Se a Polícia não sabe de nada, então, essa instituição está a mais. É, de todo, inútil e até prejudicial. Qualquer polícia do mundo tem a missão de defender ajudar e proteger o cidadão. Entre nós, quem se dirigir à polícia para solicitar uma ajuda, nem que seja para perguntar o endereço de uma rua ou instituição, corre o risco de cair na boca de crocodilo. O cidadão prefere perguntar a um anónimo a um policial, diferente do que acontece em países civilizados onde o polícia está para ajudar. A polícia tem que inspirar confiança nos cidadãos e não se pode continuar a ver no agente da polícia um carrasco que vem bater e extorquir. Para que isso aconteça, a mudança deve começar com a postura da polícia. Um agente da polícia é visto como um intruso que está para infundir medo e perturbador do sossego.
Numa análise minimal, podemos ver como a Polícia Municipal se comporta da Cidade de Maputo, onde vivemos, é bastante constrangedor. Ninguém nega que as nossas cidades devem ter normas de como se tem de viver - limpas e organizadas. Porém, não é isso o que assistimos. Vemos mamanas a correrem de um lado para o outro, com balde de bolinhos ou gelinhos numa mão, fugindo da polícia camarária que querem se apoderar do balde e dos seus bens. Assim não pode ser. Vezes sem conta, mamanas ficam a chorar por não saberem o que dar aos seus dependentes, uma vez que a Polícia Municipal ficou com os seus bolinhos, gelinhos e garrafinhas com água gelada ou sumo.
Não defendemos a proliferação de espaços de venda de qualquer coisa nas ruas e passeios, mas as autoridades municipais têm que encontrar uma forma mais humana da resolução deste problema quase generalizado nas nossas zonas urbanas. A pobreza gera um outro problema – transforma a polícia municipal em aves de rapina, como, por exemplo, uns milhafres. Para não nos circunscrevermos no domínio da pura especulação, quem, em última instância, se beneficia dos produtos que a polícia municipal anda a arrancar ou capturar nas ruas e passeios? Não se pode fingir que nada de anormal esteja a acontecer. É preciso agir a fim de parar com as mãos largas da polícia municipal. Isso é o reflexo em ponto menor do grande mal que assola PRM e das demais instituições públicas do nosso país.

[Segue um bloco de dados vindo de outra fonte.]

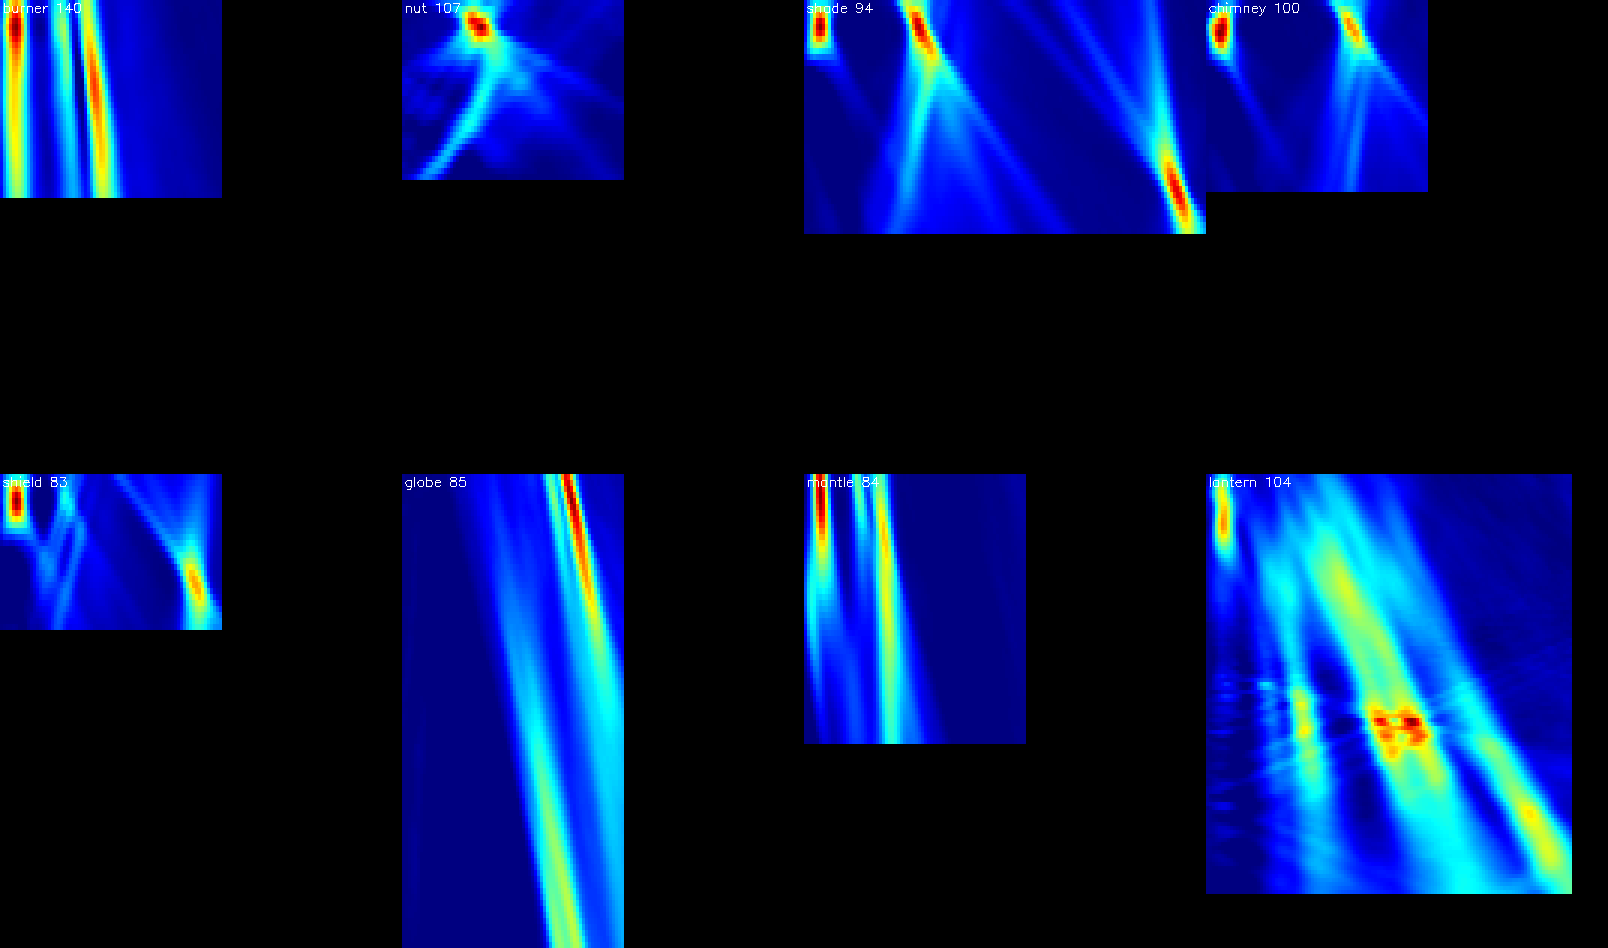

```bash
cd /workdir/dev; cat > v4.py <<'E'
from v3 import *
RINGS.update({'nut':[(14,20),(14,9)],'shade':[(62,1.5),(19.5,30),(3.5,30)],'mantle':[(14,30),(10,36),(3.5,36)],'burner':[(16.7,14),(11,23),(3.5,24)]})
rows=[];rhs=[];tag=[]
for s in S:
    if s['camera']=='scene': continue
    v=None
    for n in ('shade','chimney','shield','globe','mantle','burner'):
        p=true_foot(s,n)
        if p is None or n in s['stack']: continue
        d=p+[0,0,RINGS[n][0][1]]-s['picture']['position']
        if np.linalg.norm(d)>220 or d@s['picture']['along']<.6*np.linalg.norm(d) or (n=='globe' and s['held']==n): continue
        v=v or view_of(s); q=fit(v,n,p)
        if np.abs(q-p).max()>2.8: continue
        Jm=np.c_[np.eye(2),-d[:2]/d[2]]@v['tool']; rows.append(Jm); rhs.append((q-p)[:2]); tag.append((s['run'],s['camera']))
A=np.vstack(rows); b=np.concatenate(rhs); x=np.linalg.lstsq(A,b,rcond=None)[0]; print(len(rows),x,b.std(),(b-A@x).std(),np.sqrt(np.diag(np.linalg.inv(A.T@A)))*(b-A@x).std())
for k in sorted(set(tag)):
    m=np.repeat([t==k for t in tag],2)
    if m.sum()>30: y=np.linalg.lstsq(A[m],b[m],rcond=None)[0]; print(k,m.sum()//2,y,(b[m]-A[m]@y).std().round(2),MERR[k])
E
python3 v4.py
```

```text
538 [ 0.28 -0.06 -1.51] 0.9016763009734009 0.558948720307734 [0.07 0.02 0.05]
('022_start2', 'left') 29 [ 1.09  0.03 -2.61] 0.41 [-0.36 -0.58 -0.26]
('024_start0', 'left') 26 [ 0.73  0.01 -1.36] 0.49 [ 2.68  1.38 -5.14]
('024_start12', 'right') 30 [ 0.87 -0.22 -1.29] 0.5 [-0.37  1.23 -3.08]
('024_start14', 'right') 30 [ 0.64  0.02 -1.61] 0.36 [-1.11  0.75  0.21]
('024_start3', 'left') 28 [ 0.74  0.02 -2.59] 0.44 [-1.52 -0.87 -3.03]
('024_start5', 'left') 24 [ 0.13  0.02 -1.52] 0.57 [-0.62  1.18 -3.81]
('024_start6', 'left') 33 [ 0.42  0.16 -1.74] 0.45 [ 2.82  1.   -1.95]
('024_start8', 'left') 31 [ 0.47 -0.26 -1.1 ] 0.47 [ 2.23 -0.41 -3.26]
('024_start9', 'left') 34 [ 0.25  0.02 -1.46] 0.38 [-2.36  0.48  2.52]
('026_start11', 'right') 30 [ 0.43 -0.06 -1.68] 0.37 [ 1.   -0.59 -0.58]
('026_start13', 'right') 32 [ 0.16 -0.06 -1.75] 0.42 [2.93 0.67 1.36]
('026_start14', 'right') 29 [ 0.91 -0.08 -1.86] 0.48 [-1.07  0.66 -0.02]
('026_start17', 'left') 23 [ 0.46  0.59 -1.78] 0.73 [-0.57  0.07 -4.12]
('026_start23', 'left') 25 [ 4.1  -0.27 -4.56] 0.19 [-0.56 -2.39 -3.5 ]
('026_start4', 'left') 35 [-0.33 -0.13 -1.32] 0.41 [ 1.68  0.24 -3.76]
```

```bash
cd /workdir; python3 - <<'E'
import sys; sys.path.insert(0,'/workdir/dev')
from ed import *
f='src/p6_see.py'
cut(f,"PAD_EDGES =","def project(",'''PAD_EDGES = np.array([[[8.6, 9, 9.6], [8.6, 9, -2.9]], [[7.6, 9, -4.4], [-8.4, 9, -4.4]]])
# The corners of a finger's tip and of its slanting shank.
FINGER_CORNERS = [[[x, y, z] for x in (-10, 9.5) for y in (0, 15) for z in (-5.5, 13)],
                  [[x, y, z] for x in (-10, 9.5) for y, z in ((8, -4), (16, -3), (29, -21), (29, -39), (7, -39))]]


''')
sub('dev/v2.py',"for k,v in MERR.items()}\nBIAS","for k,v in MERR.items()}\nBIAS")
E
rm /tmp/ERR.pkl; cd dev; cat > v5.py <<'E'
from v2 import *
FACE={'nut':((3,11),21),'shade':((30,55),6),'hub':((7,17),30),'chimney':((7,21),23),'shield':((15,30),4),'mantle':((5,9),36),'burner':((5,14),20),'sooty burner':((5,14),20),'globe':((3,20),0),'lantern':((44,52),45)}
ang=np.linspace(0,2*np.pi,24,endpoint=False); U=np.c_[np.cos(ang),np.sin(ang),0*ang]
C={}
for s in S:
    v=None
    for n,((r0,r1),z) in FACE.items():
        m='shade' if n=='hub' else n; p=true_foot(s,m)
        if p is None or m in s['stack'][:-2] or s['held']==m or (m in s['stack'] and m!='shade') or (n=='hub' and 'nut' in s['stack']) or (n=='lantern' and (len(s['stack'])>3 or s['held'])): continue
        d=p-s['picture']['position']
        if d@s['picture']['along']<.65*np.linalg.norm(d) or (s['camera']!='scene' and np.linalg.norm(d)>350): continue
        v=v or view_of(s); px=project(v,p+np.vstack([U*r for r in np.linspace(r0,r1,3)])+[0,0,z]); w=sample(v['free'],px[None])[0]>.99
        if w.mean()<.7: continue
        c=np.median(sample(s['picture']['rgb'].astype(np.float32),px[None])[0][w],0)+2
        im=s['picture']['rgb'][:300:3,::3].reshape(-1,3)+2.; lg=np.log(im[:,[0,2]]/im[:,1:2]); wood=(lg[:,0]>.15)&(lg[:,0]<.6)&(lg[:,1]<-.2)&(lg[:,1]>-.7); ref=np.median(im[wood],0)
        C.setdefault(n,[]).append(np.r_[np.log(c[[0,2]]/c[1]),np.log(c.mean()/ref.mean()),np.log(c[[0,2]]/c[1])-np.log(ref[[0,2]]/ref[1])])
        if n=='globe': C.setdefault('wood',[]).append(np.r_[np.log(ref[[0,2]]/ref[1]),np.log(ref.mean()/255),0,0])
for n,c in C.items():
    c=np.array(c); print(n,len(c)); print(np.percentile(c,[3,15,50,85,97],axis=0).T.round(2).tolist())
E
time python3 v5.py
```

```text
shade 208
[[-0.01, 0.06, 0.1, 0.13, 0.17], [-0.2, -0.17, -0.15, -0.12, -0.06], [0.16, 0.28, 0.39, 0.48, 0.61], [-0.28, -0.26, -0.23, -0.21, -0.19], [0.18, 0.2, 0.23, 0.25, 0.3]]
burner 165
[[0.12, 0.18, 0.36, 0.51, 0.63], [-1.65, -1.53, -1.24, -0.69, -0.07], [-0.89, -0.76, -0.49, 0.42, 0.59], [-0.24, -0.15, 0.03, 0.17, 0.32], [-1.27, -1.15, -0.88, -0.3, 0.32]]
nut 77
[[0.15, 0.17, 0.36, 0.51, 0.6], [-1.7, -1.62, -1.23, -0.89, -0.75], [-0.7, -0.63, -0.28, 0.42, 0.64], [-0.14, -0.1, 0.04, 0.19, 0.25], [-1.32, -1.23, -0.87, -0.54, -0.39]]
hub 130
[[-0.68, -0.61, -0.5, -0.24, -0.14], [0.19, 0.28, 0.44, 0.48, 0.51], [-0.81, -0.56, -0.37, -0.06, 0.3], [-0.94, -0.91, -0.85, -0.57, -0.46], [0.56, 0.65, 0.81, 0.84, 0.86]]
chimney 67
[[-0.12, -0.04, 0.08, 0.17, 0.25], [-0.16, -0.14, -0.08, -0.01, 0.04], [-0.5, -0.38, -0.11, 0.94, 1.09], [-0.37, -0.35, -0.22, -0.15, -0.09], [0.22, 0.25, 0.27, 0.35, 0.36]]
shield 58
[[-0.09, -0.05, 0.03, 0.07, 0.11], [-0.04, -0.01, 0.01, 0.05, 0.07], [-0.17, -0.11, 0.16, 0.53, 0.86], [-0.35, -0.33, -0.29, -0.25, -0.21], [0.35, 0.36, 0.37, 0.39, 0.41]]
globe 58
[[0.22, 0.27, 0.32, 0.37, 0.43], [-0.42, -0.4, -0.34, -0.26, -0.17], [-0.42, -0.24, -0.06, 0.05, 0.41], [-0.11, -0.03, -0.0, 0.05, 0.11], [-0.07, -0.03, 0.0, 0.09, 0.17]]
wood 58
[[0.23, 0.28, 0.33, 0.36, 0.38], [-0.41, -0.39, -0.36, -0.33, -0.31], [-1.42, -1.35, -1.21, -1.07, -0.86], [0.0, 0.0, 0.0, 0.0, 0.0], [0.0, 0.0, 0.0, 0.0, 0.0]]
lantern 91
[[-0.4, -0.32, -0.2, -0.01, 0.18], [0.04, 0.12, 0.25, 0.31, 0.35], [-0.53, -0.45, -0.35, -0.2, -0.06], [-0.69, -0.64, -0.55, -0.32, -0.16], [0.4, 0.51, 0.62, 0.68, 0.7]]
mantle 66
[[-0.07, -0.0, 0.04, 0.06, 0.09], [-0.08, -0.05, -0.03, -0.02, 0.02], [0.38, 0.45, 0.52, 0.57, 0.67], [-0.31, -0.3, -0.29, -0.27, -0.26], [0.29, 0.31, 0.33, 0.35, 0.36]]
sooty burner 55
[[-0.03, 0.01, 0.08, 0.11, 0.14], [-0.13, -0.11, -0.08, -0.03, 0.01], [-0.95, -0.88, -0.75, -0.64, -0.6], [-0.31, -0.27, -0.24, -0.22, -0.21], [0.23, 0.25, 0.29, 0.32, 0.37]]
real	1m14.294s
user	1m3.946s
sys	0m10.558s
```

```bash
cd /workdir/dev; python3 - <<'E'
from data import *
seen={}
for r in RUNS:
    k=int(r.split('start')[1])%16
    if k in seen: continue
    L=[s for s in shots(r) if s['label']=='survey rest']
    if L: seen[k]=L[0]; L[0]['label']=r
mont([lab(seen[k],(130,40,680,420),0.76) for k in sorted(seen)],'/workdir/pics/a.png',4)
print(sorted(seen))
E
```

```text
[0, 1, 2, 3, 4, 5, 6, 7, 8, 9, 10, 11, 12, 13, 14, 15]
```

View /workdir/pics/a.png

Nenhum investidor vem pôr o seu dinheiro num país que não oferece nenhuma segurança, onde, a qualquer hora, pode ser interpelado por malfeitores, raptado e ver os frutos do seu investimento extorquidos. Regozijamo-nos com a manifestação da classe empresarial da Beira que se levantou para exigir mais protecção das autoridades e proteger os cidadãos não é nenhum favor do Estado, é uma obrigação constitucional da polícia. Em tempos, em Maputo, os empresários, também, saíram à rua para exigir uma maior protecção como condição para votarem na Frelimo e no seu candidato.
A diferença entre os empresários da Beira e os de Maputo consiste na concepção de a protecção é um direito que assiste a todo o cidadão e é inegociável. Os da Beira exigem segurança e protecção enquanto direito constitucional, os de Maputo diziam que “se não nos protegerem, não votaremos na Frelimo". A protecção não deve ser uma questão de voto. Há um pacto social que obriga o Estado a defender o seu cidadão. Este direito não deve ser uma moeda de troca nem condicionada a nada. Pagamos impostos ao Estado para sermos protegidos e defendidos.